The Senate hearings on the Mamasapano massacre have revealed how huge a threat to the Republic the Moro Islamic Liberation Front (MILF) has become, and how the establishment of a Bangsamoro (Moro Nation-State) in Mindanao could dismember this nation.

As important at this time for our nation is that the testimonies on what happened that tragic day have also portrayed a President who may have a psychological disorder, serious enough to hamper “the discharge of the powers and duties of his office.”

Consider the facts.

Suspended police chief Alan Purisima sent President Aquino at 5:45 a.m. his first text message on the commando operation the two had been planning for months—that international terrorist Zulkifli Abdhir aka “Marwan” was killed.

Most probably since he was still soundly asleep at that time —even if he was briefed that the time on target would be 2:30 a.m.—Aquino replied only two hours later, 7:36 a.m., eager to know if the operation was a complete success. “The other two targets?” he texted Purisima.

The exchange of messages between Aquino and Purisima (see attached transcript) show a President angry that the other two targets had escaped, and that the Special Action Force (SAF) troopers were engaged in a firefight, most likely with the MILF. Three hours later, at 10:16 a.m., Aquino sent the message to Purisima, an angry order: “Basit [Usman, the second target of the operation] should not get away. “

Aquino in Zamboanga on Jan 25, being briefed about an earlier bombing in the area, while SAF troops in Mamasapano were trapped.
Aquino in Zamboanga on Jan 25, being briefed about an earlier bombing in the area, while SAF troops in Mamasapano were trapped.

He obviously didn’t care how the SAF troopers were, as he didn’t even ask if they got the Army support Purisima said they would in his early messages.

That was the last message Purisima received from Aquino. The President didn’t even acknowledge receiving his messages sent 11:36 a.m. and then 6:20 p.m.

He may even have turned off his cell phone to get the botched operation off his mind, just as he would turn off a bad computer war game.

Purisima’s transcript of text messages between him and Aquino.
Purisima’s transcript of text messages between him and Aquino.
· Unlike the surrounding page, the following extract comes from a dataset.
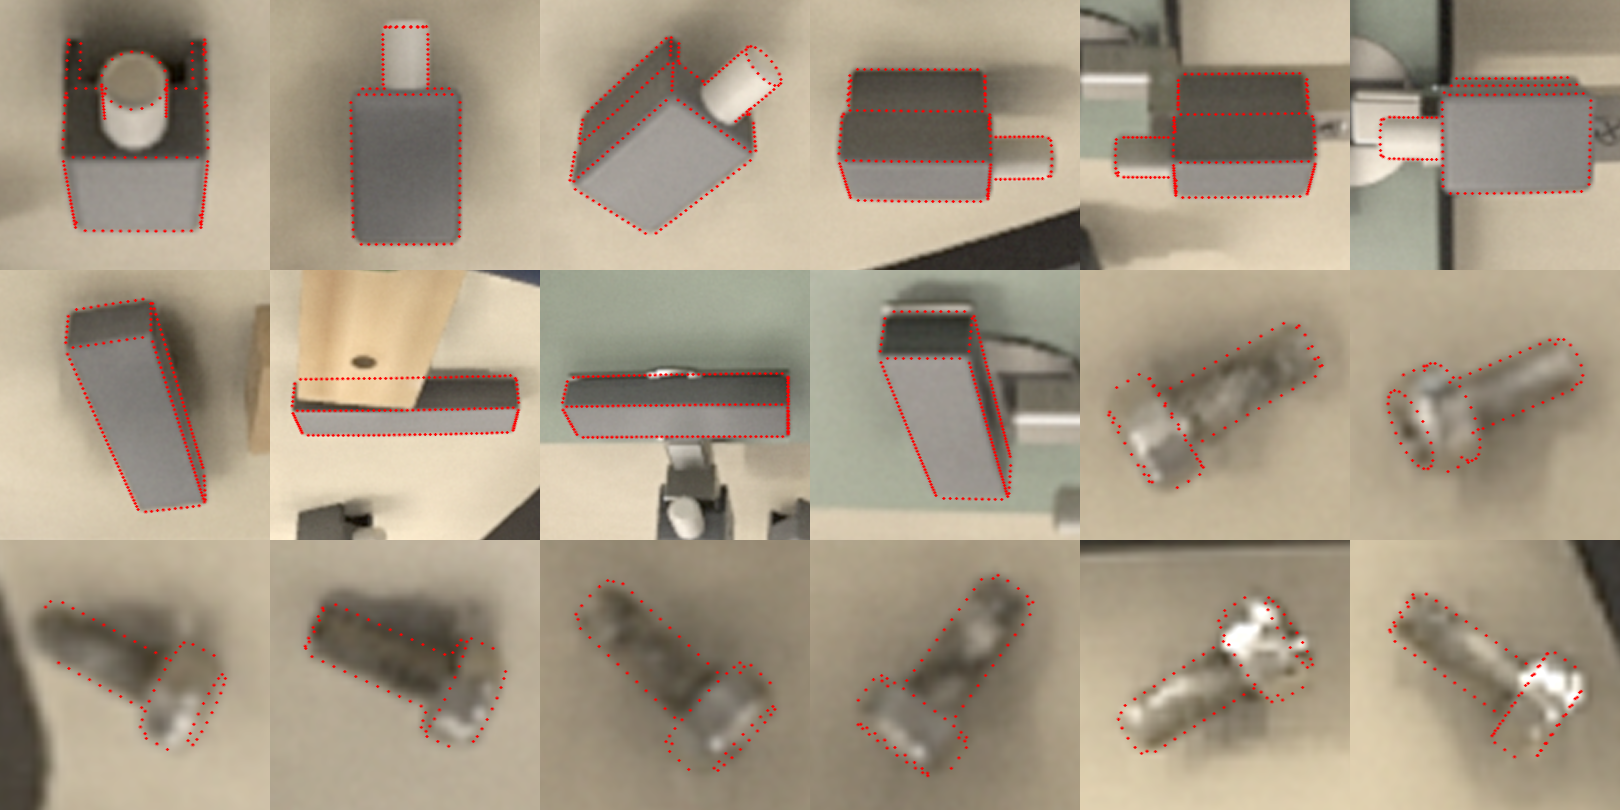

Aquino’s messages early in the morning clearly show he was privy to the operation, knowing such details as the number of SAF troopers directly involved (160), the kind of terrain the troops would encounter (“flat and clear”), and three targets. His text messages clearly show that he was treating Purisima as if he was the operation’s overall commander despite the fact that he had been suspended by the Ombudsman in December.
Defense Secretary Voltaire Gazmin, Interior Secretary Mar Roxas and even AFP Chief of Staff Gregorio Catapang—his top security officials—were with him starting 9 a.m., after his exchange of texts with Purisima, when they were at the VIP departure lounge of Villamor Airfield before they boarded the plane to Zamboanga City.

Not even in chitchat
Did Aquino relay to them the reports he got from Purisima, even just for chitchat as they waited for the plane? No.

Interior Secretary Mar Roxas testified that he sent the President a message at 8 a.m. informing him of the SAF operation and the emerging problem of the commando’s escape. And ‘what was the President’s reply?,’ Senator Nancy Binay asked.

“Thank you,” Roxas said. Nothing else.

Did the President, while they were in Zamboanga, ask them for advice on how to rescue the trapped commandos? No, his three top security officials testified under oath.

This strange behavior of Aquino in a period of crisis could only mean one thing:

After being informed that only one terrorist was killed, with the other two targets escaping, and that Muslim insurgents had pinned down the SAF troopers, the commander-in-chief got mad and berated Purisima.

He realized that there was a high probability that police commandos would be killed, and that his dream of taking out international terrorists had turned into a nightmare.

He panicked, and then went on a reality-denial mode. He froze, and couldn’t even ask his closest officials what to do.

He went around Zamboanga City the whole day as if nothing was happening in Maguindano just 40 kilometers away.

It would only be late in the day, at 5 p.m., after 44 SAF troopers lay dead in a cornfield, with Muslim insurgents looting their corpses and reports of the casualties coming in, that he was forced to ask his officials explain to him what the hell happened. Gazmin, Roxas and the other generals couldn’t even testify in the Senate hearing what orders the President issued.

Because there were none.

The President’s very strange behavior during a life-and-death crisis, for him to pretend nothing was happening indicates a psychological disorder, reality-denial, or denialism, an unconscious defense mechanism to deal with emotional pain when things don’t go as imagined.

Our constitution has foreseen such a rare situation, when the President is unable to discharge the powers and duties of his office. The Mamasapano massacre is proof he is unable to discharge his powers and duties, most likely because of a psychological disorder.

Article VII, Section 11 of the Constitutions provides a most peaceful way of preventing another massacre:

“Whenever a majority of all the Members of the Cabinet transmit to the President of the Senate and to the Speaker of the House of Representatives their written declaration that the President is unable to discharge the powers and duties of his office, the Vice-President shall immediately assume the powers and duties of the office as Acting President.”